White Teeth Read online

Page 49


  “ ‘When Dr. Marcus Chalfen puts his FutureMouse on public display this evening he begins a new chapter in our genetic future.’ ”

  Crispin threw his head back for a loud “Ha!”

  “Yeah, right, exactly,” continued Kenny, trying unsuccessfully to scoff and read simultaneously, “like, thanks for the objective reporting. Umm, where was I . . . all right: ‘More significantly, he opens up this traditionally secretive, rarefied, and complex branch of science to an unprecedented audience. As the Perret Institute prepares to open its doors around the clock for seven years, Dr. Chalfen promises a national event that will be “crucially unlike the Festival of Britain in 1951 or the 1924 British Empire Exhibition because it has no political agenda.” ’ ”

  “Ha!” snorted Crispin once more, this time turning right around in his seat so the FATE minibus (which wasn’t officially the FATE minibus; it still had kensal rise family services unit in ten-inch yellow letters on either side; a loan from a social worker with furry animal sympathies) only narrowly missed a gaggle of pissed-up high-heeled girls who were tottering across the road. “No political agenda? Is he taking the fucking piss?”

  “Keep your eyes on the road, darling,” said Joely, blowing him a kiss. “We want to at least try to get there in one piece. Umm, left here . . . down the Edgware Road.”

  “Fucker,” said Crispin, glowering at Joshua and then turning back. “What a fucker he is.”

  “ ‘By 1999,’ ” read Kenny, following the arrow from the front to page five, “ ‘the year experts predict recombinant DNA procedure will come into its own—approximately fifteen million people will have seen the FutureMouse exhibition, and many more worldwide will have followed the progress of the FutureMouse in the international press. By then, Dr. Chalfen will have succeeded in his aim of educating a nation, and throwing the ethical ball into the people’s court.’ ”

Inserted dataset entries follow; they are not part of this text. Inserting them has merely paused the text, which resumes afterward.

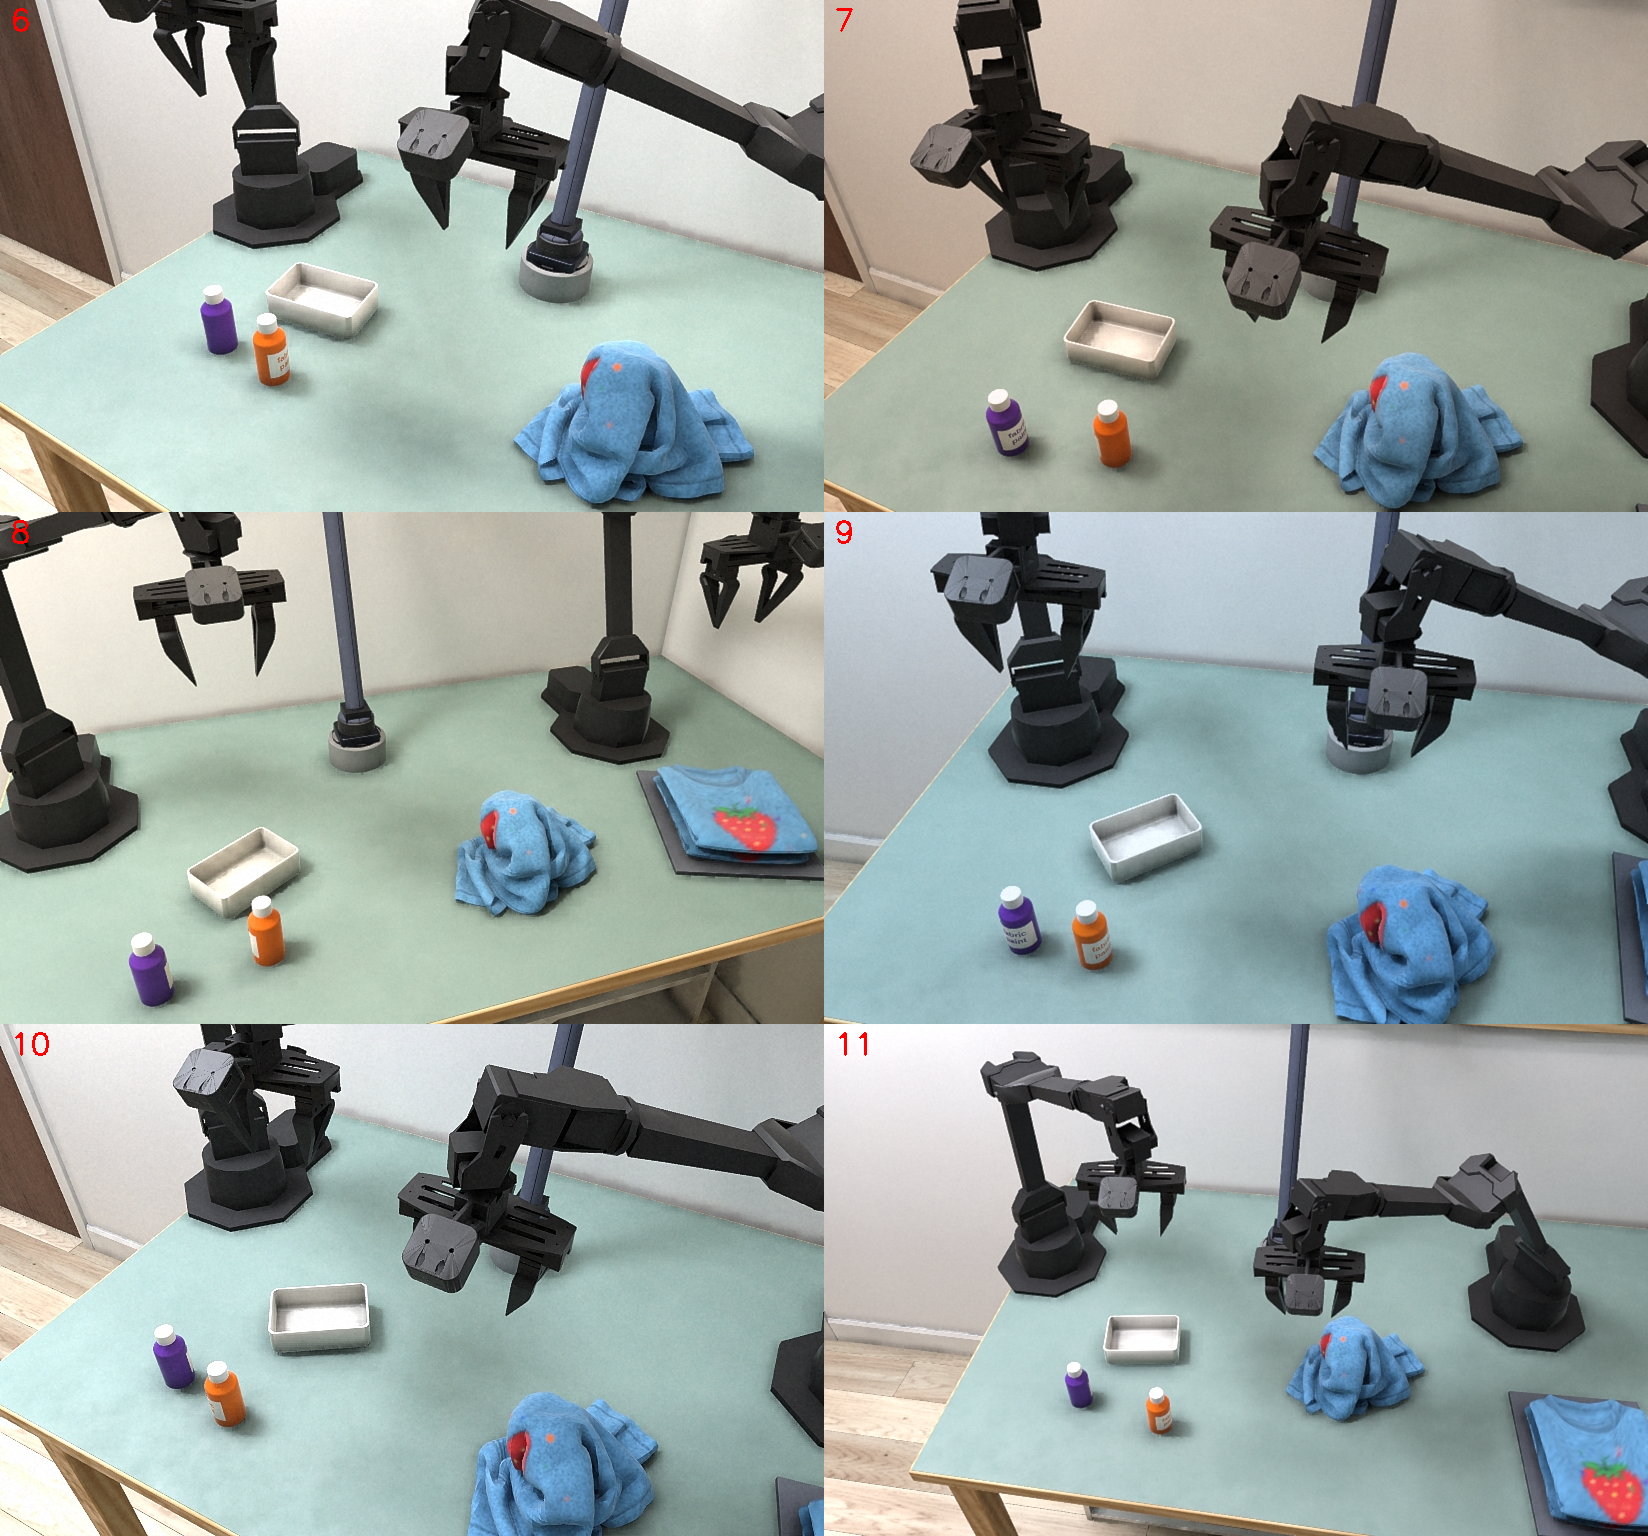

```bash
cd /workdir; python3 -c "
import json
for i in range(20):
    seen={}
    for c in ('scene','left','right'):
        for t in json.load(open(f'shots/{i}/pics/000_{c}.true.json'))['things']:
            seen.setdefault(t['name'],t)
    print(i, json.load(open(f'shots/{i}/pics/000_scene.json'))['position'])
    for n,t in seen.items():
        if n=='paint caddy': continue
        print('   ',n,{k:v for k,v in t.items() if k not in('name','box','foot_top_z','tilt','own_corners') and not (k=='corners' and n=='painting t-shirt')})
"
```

  “Pass. Me. The. Fuck. Ing. Buck. Et,” said Crispin, as if the very words were vomit. “What do the other papers say?”

  Paddy held up Middle England’s Bible so Crispin could see it in the rear-view. Headline: mousemania.

  “It comes with a free FutureMouse sticker,” said Paddy, shrugging his shoulders and slapping the sticker on his beret. “Pretty cute, actually.”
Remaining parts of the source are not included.